What is the difference between AEO (Answer Engine Optimization) and GEO?
Although both are part of the new optimization paradigm for Artificial Intelligence, they focus on different goals within the response:
- AEO (Answer Engine Optimization): Focuses on the immediate and concise answer. It seeks to optimize structured data and very specific text fragments to win the snippet or answer direct questions like “how much does it cost” or “where to buy”.
- GEO (Generative Engine Optimization): Focuses on deep and semantic positioning. Its goal is to introduce your brand’s concepts, values, and catalog into the model’s training and grounding corpus, ensuring that the AI organically considers you a trusted authority in your sector.
How can I check if my website is blocking AI bots?
There are three very common critical barriers that often go unnoticed in traditional audits:
- Firewall Blocks (WAF): Obsolete security rules that confuse AI navigational agents (like GPTBot or ClaudeBot) with malicious traffic and deny them access.
- Inconsistency of dynamic data: Platforms where price or stock varies randomly between internal microdata, static HTML, and final user interaction, destroying the AI model’s trust.
- Obsolete content on orphan pages: Old or discontinued pages that lack internal links but are massively indexed by LLM crawlers, causing outdated or erroneous recommendations.
How does dynamic content via JavaScript affect ranking in AI chatbots?
It affects it very negatively if not managed correctly. Language models acting in agent mode often struggle to execute complex JavaScript code or interact with the webpage in the same way a human would. If crucial business data—like live rates or product availability—is only painted on the screen after user interaction, the AI will see an empty page. Unable to validate the information, the chatbot will stop citing you as a source and recommend a competitor that offers readable data directly in the DOM or its microdata.
What role do editorial mentions and digital PR play in GEO?

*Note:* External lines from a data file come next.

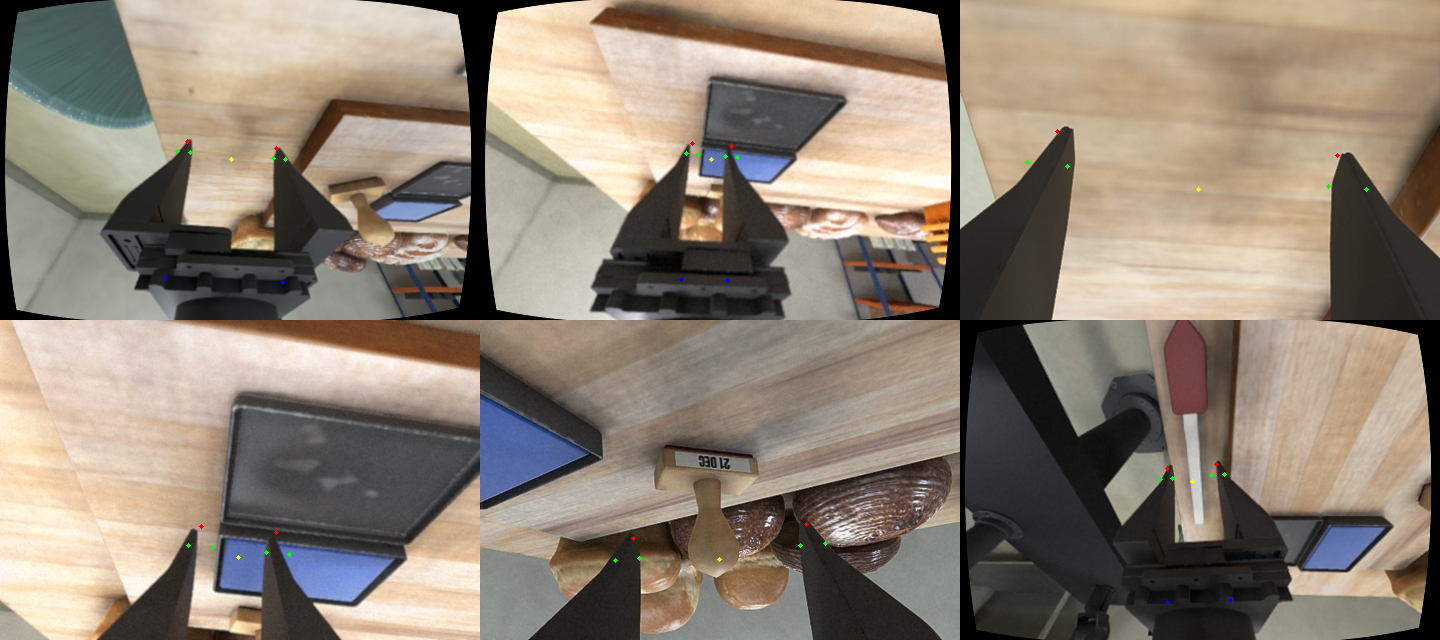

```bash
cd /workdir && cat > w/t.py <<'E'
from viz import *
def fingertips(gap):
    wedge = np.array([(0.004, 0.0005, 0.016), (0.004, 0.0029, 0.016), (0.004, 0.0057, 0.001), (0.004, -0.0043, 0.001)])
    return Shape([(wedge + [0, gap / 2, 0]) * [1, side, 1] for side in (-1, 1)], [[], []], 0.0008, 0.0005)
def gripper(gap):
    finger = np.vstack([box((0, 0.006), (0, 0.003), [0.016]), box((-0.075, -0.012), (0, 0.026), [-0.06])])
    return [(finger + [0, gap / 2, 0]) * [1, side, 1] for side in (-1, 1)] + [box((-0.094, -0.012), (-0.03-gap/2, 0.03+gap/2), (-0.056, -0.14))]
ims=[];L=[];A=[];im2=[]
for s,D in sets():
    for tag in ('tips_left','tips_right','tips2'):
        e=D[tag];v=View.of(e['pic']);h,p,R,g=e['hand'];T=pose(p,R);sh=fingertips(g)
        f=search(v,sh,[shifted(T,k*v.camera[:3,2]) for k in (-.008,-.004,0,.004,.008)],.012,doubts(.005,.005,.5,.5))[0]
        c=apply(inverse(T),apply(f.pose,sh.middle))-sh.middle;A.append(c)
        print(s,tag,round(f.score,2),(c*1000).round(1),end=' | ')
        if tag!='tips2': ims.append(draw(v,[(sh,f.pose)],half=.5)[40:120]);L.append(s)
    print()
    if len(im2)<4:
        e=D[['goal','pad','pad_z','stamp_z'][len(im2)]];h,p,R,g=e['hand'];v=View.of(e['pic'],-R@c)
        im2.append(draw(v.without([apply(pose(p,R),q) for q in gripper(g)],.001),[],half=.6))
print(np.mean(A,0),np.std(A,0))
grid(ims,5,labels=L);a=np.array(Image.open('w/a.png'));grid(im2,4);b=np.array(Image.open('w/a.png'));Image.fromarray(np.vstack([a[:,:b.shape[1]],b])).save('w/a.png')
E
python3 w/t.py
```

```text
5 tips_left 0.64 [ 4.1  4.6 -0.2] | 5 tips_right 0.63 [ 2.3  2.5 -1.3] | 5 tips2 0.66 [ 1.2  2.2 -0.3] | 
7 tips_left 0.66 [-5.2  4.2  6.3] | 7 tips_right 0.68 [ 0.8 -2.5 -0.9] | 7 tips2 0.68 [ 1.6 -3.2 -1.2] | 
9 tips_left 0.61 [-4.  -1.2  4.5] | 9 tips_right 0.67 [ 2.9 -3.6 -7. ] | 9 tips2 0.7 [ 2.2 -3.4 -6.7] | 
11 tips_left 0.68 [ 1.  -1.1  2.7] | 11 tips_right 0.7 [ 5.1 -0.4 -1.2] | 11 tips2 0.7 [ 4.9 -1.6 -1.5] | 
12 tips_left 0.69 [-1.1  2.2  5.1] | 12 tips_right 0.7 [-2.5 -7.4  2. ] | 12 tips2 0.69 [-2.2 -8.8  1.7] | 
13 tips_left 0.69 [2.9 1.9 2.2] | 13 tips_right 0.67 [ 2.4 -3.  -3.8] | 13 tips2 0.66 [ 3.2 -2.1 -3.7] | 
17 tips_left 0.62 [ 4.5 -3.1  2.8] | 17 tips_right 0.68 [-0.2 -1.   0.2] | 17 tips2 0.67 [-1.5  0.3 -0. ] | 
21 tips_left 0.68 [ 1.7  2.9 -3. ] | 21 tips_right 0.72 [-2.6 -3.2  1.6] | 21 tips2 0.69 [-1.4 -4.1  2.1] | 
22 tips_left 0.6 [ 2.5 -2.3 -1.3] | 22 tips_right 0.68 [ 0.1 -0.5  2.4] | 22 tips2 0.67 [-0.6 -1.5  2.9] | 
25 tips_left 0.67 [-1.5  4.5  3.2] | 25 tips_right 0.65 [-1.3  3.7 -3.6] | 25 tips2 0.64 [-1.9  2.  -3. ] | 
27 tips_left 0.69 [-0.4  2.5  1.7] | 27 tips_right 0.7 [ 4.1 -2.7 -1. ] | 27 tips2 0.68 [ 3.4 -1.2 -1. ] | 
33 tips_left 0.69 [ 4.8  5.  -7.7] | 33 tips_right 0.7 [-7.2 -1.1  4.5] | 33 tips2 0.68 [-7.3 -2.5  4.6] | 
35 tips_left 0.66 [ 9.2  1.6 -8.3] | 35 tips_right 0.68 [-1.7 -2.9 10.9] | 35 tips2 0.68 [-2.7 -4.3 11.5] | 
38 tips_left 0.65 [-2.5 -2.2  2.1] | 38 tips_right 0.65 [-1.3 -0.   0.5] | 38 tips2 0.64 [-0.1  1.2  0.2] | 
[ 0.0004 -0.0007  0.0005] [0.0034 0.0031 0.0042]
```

They play a fundamental role. Since Artificial Intelligence models are trained on massive volumes of public text extracted from the internet, your brand’s reputation outside your own website is vital. Being positively mentioned and receiving editorial links in relevant media, authoritative blogs, or sector portals not only transfers domain authority for traditional SEO, but also introduces your business narrative directly into the knowledge and grounding corpus of LLMs, shaping the perception the AI has of your brand.